The corridor ended abruptly with a blank steel wall. Judge Griffin placed his left palm against a surface as cold as glacial ice. There was no marking there, no indication that this particular point was any different from the rest.

A sound almost too low to hear throbbed within the metal wall. The warrior robot shifted its massive weight. Its armored head extended from its neck; red eyes whirred from side to side.

“Oh, dear. Fido doesn’t like what’s inside,” Rico said.

“Good. He can wait out here,” Griffin said.

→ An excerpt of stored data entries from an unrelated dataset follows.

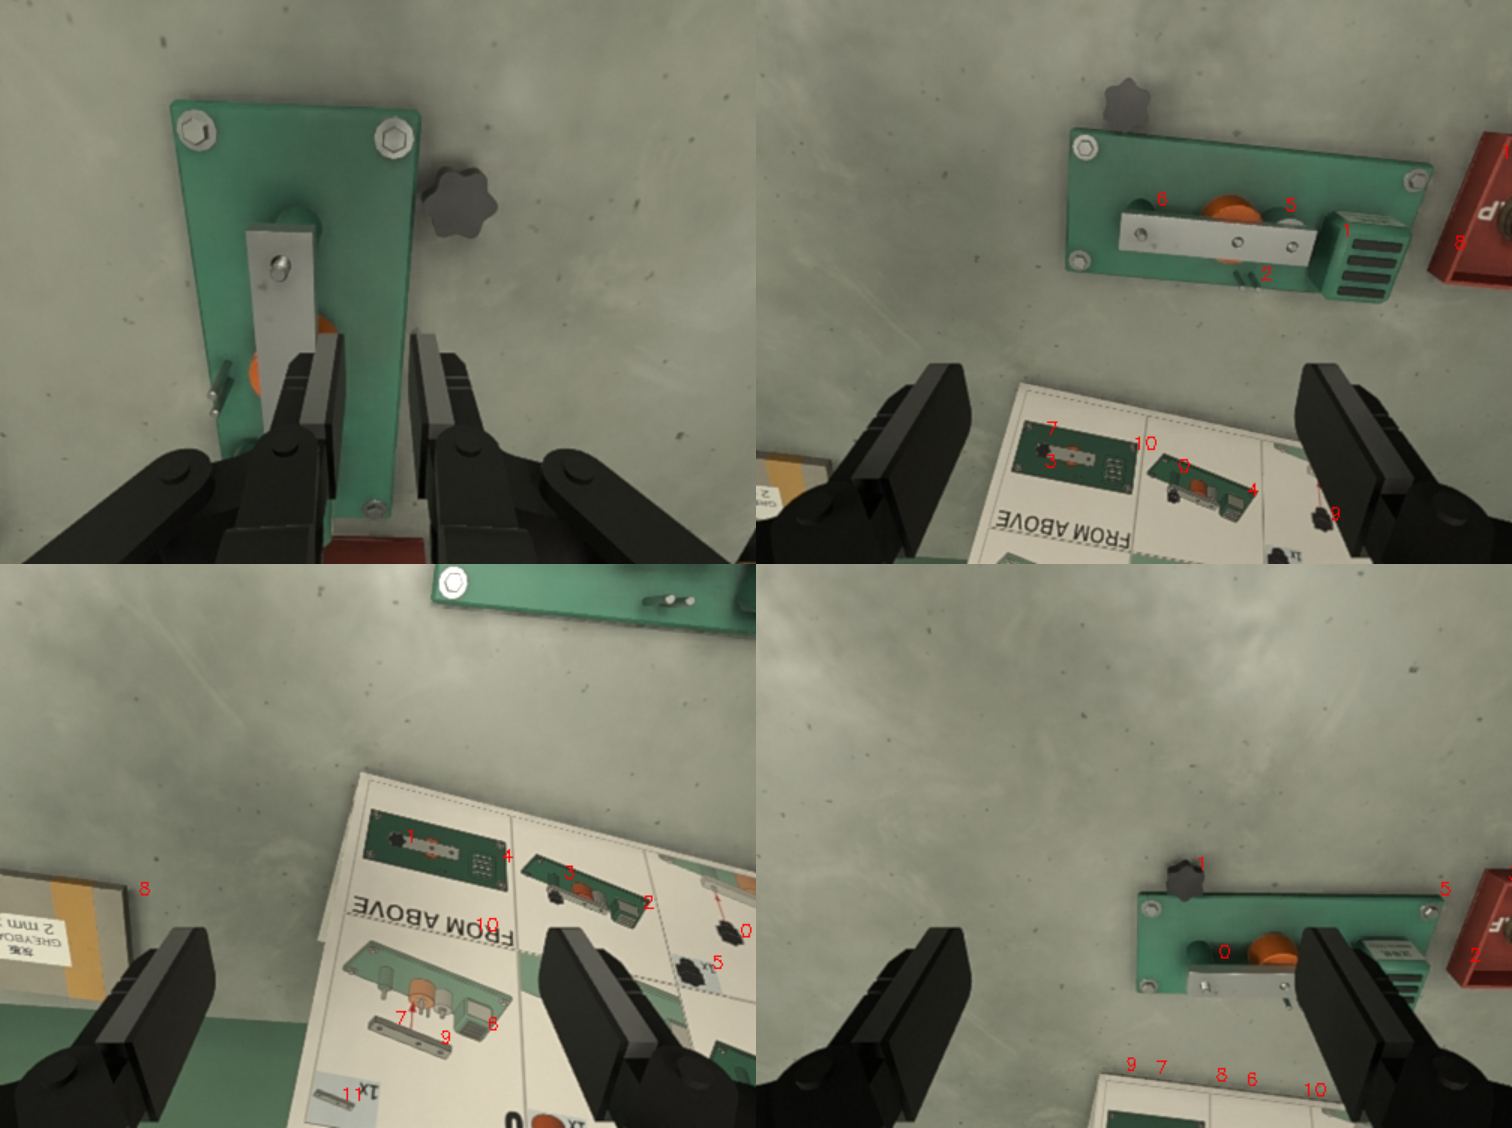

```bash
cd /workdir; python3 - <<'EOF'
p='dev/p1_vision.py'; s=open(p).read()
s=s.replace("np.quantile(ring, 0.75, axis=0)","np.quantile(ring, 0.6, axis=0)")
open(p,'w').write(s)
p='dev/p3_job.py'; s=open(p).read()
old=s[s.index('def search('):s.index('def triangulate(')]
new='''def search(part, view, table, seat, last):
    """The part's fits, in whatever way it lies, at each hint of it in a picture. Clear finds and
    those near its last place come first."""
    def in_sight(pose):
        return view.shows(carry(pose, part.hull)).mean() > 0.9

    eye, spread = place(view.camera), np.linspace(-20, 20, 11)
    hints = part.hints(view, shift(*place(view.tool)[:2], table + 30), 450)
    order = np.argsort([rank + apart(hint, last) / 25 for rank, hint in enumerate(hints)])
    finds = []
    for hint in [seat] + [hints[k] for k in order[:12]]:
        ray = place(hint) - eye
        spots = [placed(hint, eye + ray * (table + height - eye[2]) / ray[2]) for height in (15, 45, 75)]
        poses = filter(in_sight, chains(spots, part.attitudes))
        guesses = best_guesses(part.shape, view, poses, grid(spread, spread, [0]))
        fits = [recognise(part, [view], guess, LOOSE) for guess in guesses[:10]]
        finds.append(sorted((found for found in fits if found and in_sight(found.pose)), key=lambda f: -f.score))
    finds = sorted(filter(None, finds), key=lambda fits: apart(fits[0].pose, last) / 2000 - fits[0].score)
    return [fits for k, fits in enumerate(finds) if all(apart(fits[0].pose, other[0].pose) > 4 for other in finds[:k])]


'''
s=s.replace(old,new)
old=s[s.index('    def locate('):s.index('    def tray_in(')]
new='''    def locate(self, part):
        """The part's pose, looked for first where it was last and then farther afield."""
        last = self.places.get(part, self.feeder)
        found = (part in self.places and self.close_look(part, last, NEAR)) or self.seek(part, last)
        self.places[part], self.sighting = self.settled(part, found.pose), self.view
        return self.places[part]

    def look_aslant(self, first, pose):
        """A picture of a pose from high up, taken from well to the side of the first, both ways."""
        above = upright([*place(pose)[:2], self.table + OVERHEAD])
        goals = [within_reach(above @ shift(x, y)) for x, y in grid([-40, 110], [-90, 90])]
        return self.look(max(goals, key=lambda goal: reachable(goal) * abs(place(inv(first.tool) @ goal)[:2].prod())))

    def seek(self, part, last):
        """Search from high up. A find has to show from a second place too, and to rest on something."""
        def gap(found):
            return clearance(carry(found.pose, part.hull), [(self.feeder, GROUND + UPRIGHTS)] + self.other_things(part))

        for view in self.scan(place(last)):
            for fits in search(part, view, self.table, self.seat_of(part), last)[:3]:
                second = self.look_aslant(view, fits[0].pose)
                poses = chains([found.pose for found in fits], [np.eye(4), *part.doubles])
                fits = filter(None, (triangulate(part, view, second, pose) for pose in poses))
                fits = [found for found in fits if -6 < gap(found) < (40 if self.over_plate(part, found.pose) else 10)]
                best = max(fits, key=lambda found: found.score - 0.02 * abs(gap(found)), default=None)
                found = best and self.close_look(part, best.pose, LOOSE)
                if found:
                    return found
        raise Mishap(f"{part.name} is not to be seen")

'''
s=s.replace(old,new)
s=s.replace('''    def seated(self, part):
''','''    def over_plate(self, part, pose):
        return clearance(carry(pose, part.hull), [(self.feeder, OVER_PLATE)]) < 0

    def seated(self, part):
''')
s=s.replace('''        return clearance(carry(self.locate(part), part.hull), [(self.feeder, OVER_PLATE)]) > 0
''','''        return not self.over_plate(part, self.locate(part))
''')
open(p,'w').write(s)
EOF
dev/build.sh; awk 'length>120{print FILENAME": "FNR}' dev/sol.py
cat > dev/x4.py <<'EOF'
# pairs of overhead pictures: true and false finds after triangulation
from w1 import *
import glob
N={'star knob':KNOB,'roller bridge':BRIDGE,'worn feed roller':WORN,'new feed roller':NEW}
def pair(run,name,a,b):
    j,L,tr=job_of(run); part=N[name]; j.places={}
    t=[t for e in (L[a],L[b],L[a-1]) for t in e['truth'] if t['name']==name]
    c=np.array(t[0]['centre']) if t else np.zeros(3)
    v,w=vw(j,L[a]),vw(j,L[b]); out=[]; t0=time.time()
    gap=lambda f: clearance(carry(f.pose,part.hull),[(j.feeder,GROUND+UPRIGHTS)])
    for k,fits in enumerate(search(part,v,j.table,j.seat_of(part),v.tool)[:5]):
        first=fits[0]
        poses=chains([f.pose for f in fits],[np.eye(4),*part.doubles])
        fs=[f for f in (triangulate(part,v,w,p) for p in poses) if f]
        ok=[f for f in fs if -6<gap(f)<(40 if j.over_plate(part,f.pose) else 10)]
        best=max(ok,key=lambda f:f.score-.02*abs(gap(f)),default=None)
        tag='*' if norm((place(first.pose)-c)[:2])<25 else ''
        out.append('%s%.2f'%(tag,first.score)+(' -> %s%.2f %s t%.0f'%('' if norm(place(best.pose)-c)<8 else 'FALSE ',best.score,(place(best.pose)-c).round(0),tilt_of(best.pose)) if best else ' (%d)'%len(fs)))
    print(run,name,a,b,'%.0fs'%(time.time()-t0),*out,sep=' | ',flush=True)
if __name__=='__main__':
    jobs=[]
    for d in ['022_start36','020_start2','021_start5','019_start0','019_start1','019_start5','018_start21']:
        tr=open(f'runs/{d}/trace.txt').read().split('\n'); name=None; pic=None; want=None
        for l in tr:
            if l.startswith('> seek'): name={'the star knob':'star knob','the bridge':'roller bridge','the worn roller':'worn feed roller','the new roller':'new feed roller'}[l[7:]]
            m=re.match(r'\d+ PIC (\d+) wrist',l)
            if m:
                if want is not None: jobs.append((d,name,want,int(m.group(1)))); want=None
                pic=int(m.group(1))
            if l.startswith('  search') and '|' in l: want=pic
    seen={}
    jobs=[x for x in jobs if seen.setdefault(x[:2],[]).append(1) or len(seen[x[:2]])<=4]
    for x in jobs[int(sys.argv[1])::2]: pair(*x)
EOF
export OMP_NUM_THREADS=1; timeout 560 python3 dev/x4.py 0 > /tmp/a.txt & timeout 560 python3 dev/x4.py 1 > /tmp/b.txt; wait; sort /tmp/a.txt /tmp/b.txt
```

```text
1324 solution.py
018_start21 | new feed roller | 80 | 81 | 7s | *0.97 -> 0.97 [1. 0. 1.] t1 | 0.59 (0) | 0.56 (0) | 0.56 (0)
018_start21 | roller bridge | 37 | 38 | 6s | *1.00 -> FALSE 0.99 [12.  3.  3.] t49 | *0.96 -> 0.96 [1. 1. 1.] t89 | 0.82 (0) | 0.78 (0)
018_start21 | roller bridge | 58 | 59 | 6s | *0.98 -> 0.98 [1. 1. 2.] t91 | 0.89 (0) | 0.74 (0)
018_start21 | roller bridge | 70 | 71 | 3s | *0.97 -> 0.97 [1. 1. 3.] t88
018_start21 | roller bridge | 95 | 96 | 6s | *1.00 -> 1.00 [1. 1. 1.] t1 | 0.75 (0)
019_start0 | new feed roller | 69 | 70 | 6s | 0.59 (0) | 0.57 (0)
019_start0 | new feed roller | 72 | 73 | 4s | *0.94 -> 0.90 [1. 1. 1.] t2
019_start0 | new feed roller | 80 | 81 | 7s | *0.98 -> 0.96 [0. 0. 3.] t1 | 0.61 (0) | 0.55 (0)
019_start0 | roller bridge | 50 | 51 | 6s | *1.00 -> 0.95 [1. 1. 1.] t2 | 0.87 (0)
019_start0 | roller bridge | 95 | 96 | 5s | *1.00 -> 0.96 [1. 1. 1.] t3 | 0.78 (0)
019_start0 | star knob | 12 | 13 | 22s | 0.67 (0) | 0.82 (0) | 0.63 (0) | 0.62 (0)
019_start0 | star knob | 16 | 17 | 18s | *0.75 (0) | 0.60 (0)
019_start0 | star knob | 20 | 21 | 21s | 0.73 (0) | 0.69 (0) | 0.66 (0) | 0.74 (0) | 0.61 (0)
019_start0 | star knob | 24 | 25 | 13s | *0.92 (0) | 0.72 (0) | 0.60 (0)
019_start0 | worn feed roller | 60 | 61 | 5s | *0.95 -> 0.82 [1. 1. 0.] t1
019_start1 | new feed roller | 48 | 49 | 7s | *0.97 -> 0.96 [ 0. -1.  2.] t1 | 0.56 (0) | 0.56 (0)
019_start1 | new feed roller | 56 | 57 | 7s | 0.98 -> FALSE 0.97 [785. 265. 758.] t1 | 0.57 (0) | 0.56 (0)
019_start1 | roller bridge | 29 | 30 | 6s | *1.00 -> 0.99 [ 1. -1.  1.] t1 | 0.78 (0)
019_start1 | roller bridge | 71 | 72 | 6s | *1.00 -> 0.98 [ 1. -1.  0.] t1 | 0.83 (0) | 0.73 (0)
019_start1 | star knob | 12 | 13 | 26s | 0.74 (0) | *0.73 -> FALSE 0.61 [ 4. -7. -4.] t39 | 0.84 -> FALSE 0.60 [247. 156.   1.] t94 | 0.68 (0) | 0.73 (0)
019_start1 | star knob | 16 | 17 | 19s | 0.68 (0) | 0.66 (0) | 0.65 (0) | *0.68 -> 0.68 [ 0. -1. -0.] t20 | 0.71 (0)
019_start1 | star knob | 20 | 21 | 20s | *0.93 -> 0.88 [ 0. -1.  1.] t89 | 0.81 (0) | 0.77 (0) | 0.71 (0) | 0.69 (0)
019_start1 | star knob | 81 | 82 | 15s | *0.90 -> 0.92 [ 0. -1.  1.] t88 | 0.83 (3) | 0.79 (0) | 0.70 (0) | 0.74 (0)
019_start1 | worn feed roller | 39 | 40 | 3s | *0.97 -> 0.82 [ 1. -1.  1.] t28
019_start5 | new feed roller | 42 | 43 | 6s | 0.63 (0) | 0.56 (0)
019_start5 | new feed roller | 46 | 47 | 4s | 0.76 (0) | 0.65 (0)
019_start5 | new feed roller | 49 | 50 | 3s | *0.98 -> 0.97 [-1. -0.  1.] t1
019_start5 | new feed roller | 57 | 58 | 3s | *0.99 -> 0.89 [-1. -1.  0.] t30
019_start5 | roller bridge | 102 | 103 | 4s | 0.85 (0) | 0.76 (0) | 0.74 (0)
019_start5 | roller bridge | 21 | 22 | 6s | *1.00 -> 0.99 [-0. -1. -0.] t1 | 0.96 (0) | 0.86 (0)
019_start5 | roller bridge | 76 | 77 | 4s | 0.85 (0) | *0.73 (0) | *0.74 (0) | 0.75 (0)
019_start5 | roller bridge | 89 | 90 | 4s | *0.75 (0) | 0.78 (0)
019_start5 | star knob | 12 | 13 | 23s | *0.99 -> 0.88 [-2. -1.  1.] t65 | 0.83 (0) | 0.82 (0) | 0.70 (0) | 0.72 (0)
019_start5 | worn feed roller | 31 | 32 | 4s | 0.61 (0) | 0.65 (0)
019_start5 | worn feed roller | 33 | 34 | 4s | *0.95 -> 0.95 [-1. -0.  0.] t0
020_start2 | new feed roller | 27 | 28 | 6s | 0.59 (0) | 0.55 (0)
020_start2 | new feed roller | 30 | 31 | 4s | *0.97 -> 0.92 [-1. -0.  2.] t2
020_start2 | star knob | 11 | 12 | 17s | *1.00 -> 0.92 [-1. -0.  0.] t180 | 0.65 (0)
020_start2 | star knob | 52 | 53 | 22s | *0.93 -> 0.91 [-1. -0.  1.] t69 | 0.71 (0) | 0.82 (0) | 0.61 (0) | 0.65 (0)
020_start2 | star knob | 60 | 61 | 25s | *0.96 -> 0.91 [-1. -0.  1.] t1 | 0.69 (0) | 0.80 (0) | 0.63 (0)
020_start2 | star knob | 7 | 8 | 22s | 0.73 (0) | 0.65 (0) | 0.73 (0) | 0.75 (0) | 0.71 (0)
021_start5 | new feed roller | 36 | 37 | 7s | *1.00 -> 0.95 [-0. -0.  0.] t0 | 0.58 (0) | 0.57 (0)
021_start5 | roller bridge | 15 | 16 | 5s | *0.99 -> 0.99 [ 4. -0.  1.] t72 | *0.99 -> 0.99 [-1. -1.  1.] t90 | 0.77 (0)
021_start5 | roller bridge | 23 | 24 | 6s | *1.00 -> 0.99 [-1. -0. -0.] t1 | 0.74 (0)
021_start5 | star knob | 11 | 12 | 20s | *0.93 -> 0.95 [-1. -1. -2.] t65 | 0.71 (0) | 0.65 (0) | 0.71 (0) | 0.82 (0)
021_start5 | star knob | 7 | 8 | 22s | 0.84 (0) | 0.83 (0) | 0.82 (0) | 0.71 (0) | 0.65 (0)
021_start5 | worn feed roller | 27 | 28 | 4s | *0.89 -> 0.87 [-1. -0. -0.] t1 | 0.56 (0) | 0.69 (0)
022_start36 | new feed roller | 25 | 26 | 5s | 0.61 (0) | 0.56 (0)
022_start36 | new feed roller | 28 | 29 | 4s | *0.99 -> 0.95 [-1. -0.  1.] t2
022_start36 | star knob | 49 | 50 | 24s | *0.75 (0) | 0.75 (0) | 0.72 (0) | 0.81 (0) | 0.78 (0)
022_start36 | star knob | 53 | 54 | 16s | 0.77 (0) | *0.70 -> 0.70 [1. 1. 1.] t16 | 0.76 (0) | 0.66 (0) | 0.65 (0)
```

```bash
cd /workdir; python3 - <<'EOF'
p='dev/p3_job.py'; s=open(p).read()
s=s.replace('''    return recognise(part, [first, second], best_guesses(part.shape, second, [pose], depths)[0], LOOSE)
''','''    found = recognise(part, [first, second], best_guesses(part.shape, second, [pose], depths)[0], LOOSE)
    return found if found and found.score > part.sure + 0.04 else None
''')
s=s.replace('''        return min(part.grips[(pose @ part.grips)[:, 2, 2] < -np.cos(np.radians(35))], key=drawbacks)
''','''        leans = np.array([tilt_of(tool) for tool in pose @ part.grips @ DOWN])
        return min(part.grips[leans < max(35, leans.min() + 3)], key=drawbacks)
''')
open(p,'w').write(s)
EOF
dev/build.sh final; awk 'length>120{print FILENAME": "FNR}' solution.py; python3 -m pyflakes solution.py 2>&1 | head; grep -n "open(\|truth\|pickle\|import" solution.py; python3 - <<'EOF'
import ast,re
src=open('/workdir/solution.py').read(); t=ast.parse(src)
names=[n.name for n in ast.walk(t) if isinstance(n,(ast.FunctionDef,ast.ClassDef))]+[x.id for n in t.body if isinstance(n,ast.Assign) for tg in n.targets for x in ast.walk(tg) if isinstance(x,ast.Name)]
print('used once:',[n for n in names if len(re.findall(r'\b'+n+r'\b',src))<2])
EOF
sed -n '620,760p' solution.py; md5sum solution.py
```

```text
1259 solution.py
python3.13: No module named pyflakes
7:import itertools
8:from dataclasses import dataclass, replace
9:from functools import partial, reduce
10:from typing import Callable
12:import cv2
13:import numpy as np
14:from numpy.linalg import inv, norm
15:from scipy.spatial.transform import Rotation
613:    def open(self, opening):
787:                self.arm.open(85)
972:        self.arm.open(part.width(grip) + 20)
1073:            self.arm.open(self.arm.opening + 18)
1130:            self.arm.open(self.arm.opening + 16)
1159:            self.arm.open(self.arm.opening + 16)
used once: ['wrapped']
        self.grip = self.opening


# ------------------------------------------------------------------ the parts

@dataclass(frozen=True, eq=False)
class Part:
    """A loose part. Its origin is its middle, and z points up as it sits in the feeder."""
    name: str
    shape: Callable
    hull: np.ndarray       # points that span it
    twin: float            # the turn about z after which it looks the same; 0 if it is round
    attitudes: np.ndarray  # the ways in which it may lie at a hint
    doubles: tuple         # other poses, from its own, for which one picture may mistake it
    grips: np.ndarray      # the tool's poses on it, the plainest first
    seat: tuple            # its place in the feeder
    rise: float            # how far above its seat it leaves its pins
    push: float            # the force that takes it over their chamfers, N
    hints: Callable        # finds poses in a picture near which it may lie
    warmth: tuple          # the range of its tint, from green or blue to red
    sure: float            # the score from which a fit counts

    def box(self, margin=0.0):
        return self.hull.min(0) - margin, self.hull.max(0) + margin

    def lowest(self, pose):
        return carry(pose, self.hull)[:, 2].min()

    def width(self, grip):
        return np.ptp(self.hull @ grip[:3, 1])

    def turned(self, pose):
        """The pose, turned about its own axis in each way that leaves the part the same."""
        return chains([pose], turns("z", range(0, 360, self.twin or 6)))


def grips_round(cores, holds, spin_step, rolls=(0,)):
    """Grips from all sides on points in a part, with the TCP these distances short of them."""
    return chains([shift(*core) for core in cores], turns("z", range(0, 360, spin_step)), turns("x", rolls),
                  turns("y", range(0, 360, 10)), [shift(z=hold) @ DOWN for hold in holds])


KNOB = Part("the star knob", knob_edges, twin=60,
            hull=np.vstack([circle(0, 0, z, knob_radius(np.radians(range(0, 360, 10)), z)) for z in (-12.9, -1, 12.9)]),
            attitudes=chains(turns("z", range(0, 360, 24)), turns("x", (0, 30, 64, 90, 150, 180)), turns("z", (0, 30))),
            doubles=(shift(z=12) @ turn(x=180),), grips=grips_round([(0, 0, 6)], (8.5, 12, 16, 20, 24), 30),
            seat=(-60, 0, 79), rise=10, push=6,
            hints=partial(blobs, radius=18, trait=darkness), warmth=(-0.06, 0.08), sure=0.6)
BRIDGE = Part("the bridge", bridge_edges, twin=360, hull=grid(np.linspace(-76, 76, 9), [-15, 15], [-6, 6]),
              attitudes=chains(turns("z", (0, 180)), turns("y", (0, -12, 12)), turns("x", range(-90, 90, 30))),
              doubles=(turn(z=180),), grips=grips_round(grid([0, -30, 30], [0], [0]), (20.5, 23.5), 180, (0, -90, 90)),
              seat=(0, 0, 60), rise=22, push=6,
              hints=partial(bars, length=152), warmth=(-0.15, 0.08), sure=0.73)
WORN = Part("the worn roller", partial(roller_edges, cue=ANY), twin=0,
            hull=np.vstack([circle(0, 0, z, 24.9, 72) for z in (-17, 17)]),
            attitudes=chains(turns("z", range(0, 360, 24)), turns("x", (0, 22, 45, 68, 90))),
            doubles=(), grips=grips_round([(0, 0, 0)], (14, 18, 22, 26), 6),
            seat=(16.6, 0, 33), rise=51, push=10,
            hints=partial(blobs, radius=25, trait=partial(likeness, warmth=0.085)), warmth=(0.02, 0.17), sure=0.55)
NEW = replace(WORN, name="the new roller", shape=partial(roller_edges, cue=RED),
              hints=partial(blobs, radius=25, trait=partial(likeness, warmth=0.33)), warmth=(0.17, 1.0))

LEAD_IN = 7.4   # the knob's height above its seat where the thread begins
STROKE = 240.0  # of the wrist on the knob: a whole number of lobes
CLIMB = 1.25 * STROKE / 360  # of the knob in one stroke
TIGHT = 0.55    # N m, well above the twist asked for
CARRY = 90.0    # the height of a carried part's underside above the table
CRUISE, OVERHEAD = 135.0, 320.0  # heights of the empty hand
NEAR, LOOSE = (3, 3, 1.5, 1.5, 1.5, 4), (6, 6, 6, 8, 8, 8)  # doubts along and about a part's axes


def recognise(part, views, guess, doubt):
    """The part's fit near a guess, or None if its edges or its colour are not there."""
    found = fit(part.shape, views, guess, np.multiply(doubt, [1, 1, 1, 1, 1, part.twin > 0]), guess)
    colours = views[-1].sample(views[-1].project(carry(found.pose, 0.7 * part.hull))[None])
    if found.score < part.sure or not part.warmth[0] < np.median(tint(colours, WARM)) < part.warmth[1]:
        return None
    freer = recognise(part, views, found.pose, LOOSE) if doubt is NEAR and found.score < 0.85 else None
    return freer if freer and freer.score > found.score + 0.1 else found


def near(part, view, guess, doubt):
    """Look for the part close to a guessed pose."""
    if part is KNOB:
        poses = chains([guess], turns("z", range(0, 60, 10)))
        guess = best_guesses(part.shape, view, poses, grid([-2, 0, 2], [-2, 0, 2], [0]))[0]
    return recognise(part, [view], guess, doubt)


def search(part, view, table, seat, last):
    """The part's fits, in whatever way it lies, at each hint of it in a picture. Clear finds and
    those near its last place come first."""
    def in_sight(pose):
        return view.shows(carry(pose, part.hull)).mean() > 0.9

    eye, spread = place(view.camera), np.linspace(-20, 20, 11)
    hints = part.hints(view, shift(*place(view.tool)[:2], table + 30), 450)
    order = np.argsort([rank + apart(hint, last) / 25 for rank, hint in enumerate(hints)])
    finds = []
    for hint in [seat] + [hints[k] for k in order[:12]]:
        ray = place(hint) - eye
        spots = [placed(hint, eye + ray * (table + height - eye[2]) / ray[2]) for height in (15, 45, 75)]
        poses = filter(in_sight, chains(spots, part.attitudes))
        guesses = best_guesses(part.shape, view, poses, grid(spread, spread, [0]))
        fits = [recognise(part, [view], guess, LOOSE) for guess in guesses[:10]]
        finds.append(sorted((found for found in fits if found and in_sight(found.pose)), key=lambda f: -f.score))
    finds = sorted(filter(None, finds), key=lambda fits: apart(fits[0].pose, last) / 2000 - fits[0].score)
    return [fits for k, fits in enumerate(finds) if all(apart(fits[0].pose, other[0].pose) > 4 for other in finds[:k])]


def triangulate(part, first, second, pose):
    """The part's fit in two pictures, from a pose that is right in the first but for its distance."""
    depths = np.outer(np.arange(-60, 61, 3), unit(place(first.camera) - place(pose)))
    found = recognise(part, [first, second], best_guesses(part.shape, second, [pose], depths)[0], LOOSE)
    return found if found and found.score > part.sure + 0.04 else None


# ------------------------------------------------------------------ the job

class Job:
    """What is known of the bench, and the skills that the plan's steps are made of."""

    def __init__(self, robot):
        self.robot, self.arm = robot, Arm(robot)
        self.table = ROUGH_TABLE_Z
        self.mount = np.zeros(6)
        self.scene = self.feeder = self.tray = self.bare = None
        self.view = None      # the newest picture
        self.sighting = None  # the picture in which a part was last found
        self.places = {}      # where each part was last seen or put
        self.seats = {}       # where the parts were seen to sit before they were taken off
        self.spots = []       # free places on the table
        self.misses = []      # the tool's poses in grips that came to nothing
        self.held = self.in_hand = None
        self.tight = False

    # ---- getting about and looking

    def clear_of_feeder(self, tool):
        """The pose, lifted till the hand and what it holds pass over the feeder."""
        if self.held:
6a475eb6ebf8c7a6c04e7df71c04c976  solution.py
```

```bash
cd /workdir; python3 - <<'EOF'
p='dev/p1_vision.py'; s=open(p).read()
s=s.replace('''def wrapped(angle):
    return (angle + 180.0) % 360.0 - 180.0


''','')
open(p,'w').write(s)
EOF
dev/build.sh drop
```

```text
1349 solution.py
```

“Couldn’t do that. He wants to be close to me.”

Griffin didn’t answer. The wall seemed to slip into itself, as if the metal had melted away. The scent of dust and ozone filled the air. The room was dimly lit, a large half-sphere. Black, opaque plastic covered the large, geometric structures scattered about the floor.

Rico stood perfectly still, his eyes taking in every inch of the room.

“I can’t understand why Fido doesn’t like this place,” he said. “I simply love it here.”

“I’m not surprised,” Griffin said. “Welcome to Janus. You’ve been so anxious to see it, now you’re here.”

“There is a feeling in here. A sense of . . . a beginning.” Rico closed his eyes. “Can you smell that, Griffin? Yes, of course you can. It’s an
awakening,
a dawning. The light says that. It’s always dawn down here . . .”

Rico opened his eyes, suddenly alert. The robot hummed and moved its bulk in Rico’s path.

Rico glared at Griffin. “Who’s in here? Someone is in here.”